Personal information
- Born: November 13, 1958 (age 67) Groom, Texas, U.S.
- Height: 6 ft 2 in (1.88 m)
- Weight: 190 lb (86 kg; 14 st)
- Sporting nationality: United States
- Residence: El Paso, Texas, U.S.

Career
- College: New Mexico State University
- Turned professional: 1984
- Former tours: Nationwide Tour U.S. Golf Tour Champions Tour
- Professional wins: 9

Number of wins by tour
- Korn Ferry Tour: 2
- Other: 7

Best results in major championships
- Masters Tournament: DNP
- PGA Championship: DNP
- U.S. Open: CUT: 1988, 2002
- The Open Championship: DNP

= Steve Haskins =

American professional golfer (born 1958)

Steve Haskins (born November 13, 1958) is an American professional golfer who played on the Nationwide Tour and Champions Tour.

== Early life ==
In 1958, Haskins was born in Groom, Texas. His father, Don, was a Hall of Fame basketball coach who led Texas Western College to the National Championship in 1966.

== Professional career ==
In 1984, Haskins turned professional. In 1990, Haskins joined the Nationwide Tour. He won his first title the following year at the Ben Hogan New England Classic. In 2001, he won his second event on Tour at the Buy.com Ozarks Open.

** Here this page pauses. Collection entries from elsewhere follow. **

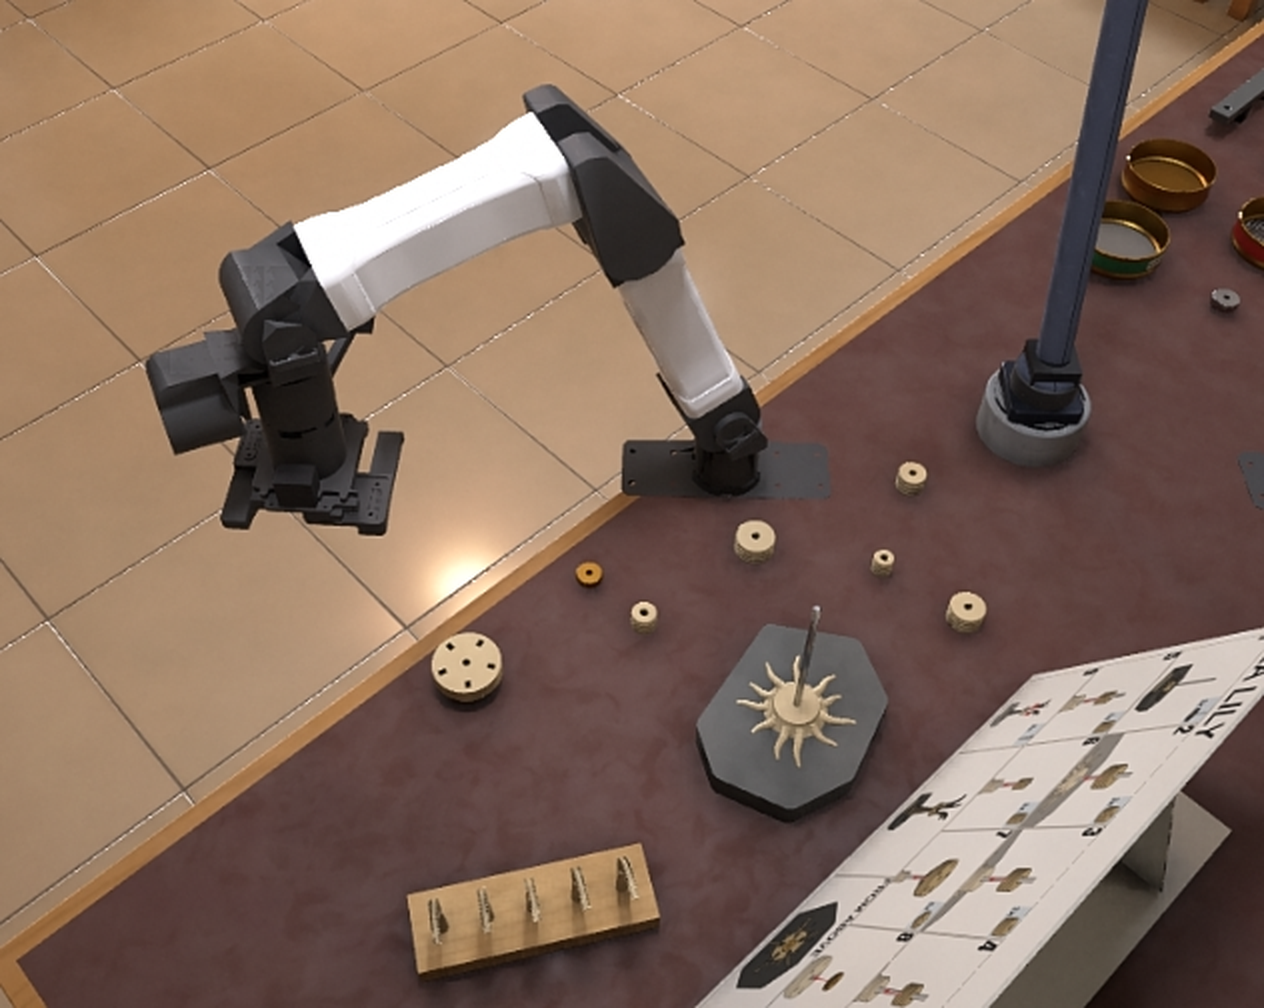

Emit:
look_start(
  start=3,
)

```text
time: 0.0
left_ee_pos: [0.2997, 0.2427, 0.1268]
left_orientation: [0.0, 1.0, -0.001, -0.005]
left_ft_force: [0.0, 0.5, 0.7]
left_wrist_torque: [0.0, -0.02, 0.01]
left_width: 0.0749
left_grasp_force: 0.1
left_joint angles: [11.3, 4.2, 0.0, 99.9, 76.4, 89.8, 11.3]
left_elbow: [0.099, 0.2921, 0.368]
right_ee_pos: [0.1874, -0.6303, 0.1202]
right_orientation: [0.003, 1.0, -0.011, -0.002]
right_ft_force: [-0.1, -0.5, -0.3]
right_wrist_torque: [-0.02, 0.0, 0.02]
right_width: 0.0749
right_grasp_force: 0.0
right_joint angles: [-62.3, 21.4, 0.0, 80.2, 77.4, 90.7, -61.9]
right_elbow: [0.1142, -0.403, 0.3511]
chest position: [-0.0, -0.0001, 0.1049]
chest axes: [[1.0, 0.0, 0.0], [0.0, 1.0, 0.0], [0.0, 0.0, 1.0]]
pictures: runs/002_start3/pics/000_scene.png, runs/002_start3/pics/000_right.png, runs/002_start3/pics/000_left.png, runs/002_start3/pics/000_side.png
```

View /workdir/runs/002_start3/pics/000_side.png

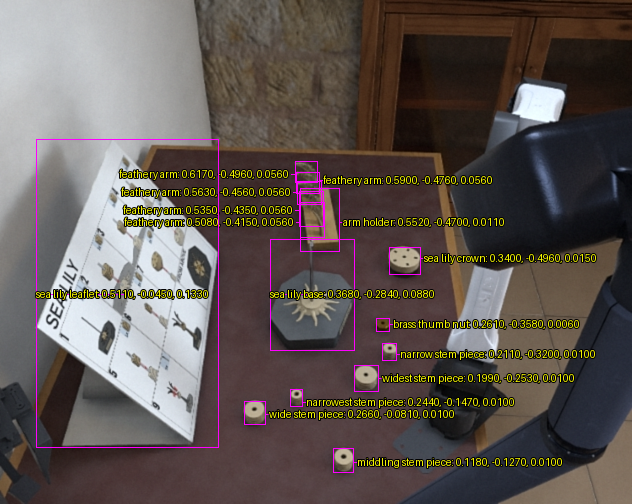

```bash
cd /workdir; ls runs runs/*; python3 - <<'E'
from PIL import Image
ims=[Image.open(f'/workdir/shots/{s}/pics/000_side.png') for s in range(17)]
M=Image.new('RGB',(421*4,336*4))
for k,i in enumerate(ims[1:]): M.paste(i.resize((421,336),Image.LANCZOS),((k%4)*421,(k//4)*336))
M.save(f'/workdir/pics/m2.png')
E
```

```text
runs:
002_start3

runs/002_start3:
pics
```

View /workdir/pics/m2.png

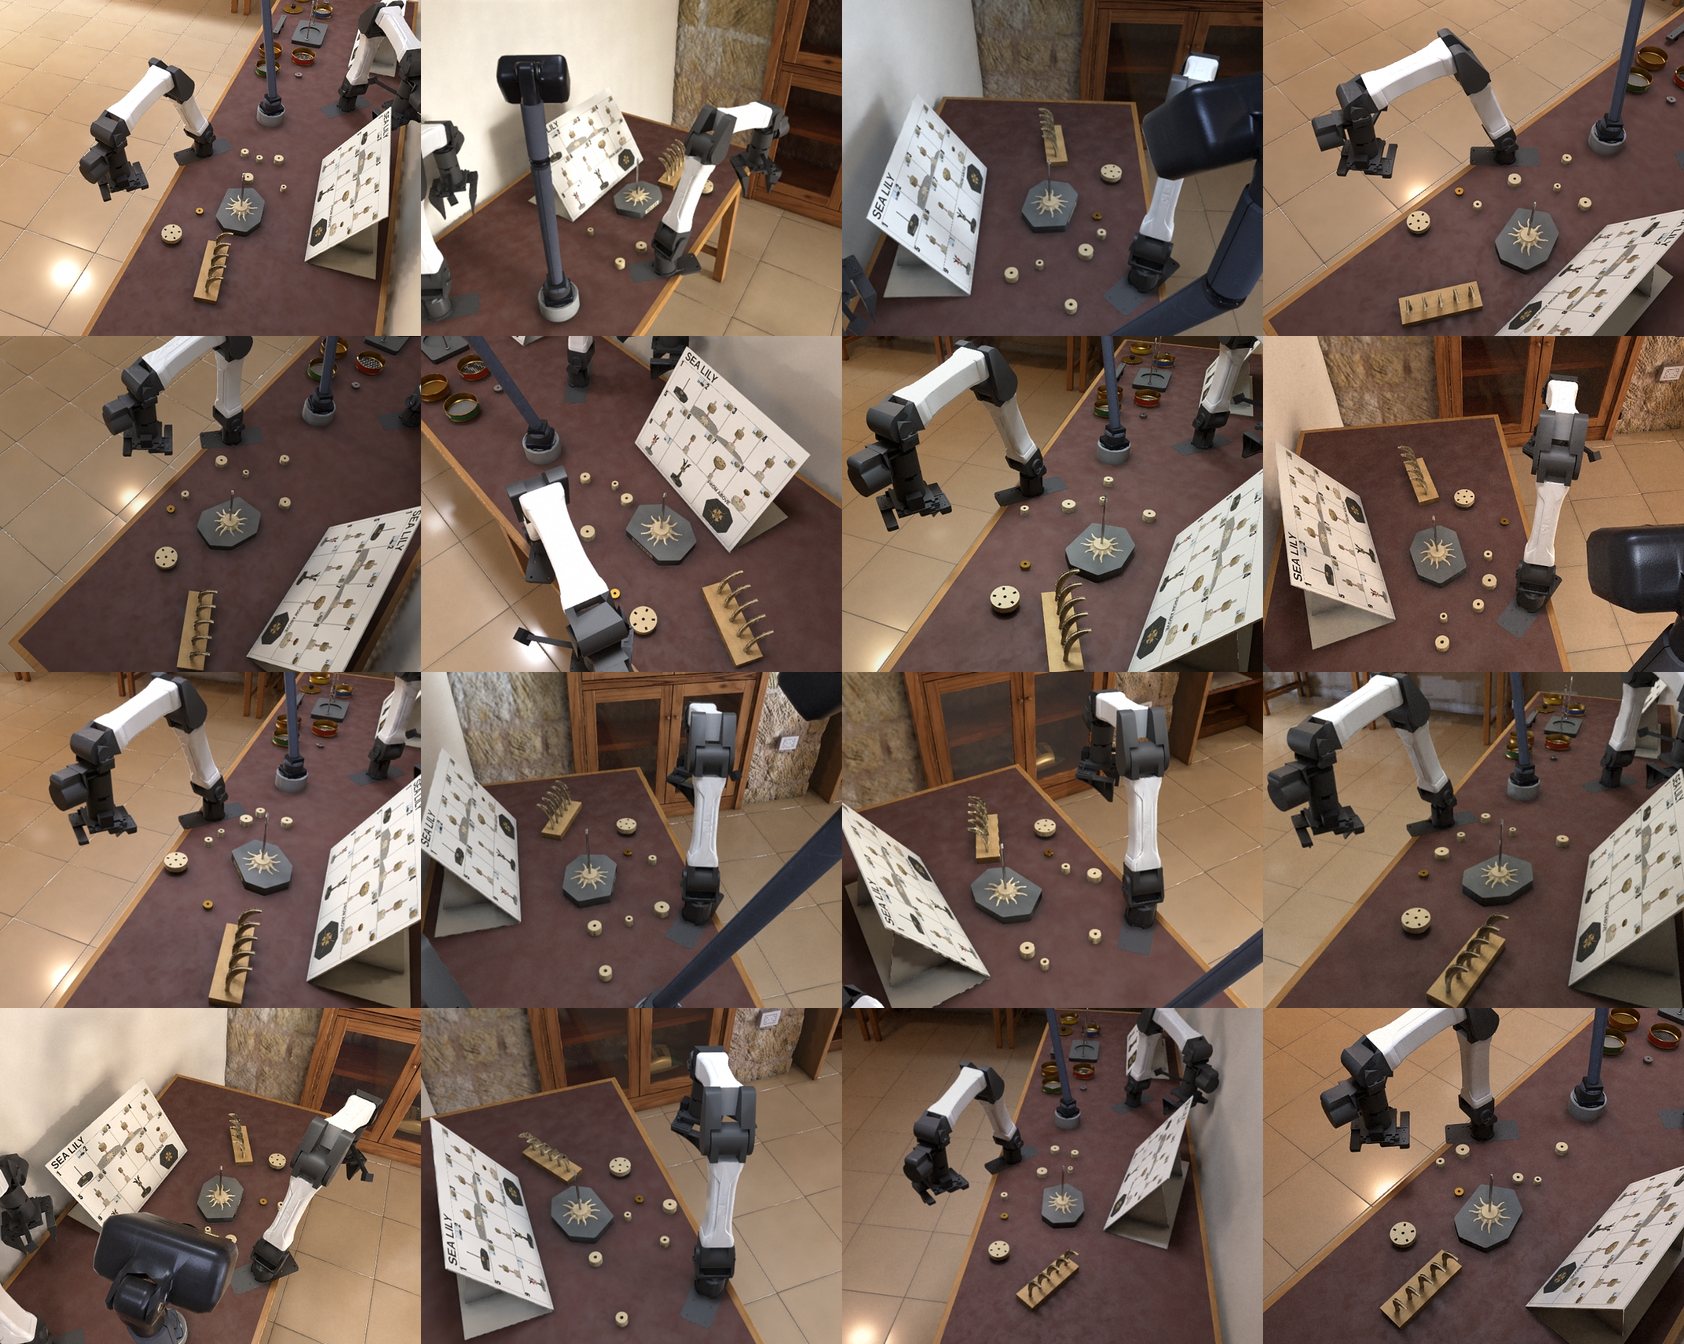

In 2010, Haskins joined the Champions Tour earning his card through the tour's qualifying school.

==Professional wins (9)==
===Nationwide Tour wins (2)===

| No. | Date | Tournament | Winning score | Margin of victory | Runner-up |
|---|---|---|---|---|---|
| 1 | Jun 30, 1991 | Ben Hogan New England Classic | −9 (69-69-69=207) | 1 stroke | USA Jeff Gallagher |
| 2 | Jul 29, 2001 | Buy.com Ozarks Open | −13 (66-65=131) | 1 stroke | USA Omar Uresti |

Nationwide Tour playoff record (0–1)

| No. | Year | Tournament | Opponent | Result |
|---|---|---|---|---|
| 1 | 2003 | Rheem Classic | USA Zach Johnson | Lost to birdie on first extra hole |

===U.S. Golf Tour wins (4)===

| No. | Date | Tournament | Winning score | Margin of victory | Runner(s)-up |
|---|---|---|---|---|---|
| 1 | Mar 20, 1988 | Mobile Classic | −4 (70-72-69-69=280) | Playoff | USA Greg Cerulli |
| 2 | Jul 10, 1988 | Coronado Invitational | −9 (62-68-71-70=271) | 1 stroke | USA Pete Jordan |
| 3 | Apr 2, 1989 | Laurel Tournament | −3 (70-73-73-69=285) | 1 stroke | USA Greg Chapman, South West Africa Trevor Dodds, USA Mike Nicolette |
| 4 | Jul 30, 1989 | High Plains Classic | −13 (69-69-67-70=275) |  |  |

===Other wins (3)===
- 1986 New Mexico Open
- 1989 Bogey Hills Invitational
- 2000 Panama Open

==Results in major championships==

| Tournament | 1988 | 1989 | 1990 | 1991 | 1992 | 1993 | 1994 | 1995 | 1996 | 1997 | 1998 | 1999 | 2000 | 2001 | 2002 |
|---|---|---|---|---|---|---|---|---|---|---|---|---|---|---|---|
| U.S. Open | CUT |  |  |  |  |  |  |  |  |  |  |  |  |  | CUT |

CUT = missed the half-way cut

Note: Haskins only played in the U.S. Open.